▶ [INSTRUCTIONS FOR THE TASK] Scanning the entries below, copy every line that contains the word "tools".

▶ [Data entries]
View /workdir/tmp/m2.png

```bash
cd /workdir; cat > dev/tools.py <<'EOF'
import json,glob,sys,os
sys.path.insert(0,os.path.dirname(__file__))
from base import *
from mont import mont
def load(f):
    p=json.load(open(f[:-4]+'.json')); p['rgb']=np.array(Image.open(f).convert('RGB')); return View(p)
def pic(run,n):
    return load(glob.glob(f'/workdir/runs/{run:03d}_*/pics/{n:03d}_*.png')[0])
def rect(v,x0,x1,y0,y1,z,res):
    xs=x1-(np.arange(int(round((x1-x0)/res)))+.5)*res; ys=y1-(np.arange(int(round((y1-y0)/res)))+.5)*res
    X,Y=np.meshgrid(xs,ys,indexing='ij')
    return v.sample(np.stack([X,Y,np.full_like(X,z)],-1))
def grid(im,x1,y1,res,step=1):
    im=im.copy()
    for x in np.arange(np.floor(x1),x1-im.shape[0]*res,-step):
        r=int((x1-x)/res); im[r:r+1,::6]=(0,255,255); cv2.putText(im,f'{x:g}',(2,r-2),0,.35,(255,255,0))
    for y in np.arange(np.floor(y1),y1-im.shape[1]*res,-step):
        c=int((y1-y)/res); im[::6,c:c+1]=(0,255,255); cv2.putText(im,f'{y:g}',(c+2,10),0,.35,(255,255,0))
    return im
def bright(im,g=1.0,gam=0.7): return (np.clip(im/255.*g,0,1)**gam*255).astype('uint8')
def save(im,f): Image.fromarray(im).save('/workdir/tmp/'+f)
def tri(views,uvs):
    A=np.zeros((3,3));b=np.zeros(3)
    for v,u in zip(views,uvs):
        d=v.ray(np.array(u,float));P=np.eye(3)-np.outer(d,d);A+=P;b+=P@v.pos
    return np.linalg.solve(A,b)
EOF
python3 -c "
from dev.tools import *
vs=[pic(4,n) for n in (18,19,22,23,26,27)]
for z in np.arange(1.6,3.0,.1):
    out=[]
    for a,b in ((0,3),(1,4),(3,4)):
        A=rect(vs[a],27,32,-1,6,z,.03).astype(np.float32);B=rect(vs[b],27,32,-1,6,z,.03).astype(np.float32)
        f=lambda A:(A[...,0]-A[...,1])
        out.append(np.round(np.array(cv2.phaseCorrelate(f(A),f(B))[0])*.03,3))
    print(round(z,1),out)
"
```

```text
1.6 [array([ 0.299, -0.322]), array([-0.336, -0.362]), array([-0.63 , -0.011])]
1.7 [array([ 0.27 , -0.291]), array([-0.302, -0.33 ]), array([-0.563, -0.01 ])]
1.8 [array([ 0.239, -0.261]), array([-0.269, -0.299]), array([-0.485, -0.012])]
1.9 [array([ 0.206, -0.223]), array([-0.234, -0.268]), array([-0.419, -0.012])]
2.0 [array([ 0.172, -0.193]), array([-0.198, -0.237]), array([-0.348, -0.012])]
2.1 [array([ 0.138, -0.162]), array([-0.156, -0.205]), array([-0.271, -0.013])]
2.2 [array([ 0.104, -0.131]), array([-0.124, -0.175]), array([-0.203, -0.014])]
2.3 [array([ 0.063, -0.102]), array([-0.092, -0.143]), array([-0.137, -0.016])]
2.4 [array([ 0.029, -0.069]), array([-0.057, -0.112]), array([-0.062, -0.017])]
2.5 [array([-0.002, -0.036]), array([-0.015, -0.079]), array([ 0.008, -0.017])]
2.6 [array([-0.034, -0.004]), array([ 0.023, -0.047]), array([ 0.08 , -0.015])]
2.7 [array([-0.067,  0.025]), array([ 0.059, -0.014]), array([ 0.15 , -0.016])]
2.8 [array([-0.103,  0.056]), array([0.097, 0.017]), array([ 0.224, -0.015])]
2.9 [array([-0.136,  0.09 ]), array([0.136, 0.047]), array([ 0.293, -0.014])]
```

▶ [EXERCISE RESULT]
cd /workdir; cat > dev/tools.py <<'EOF'
from dev.tools import *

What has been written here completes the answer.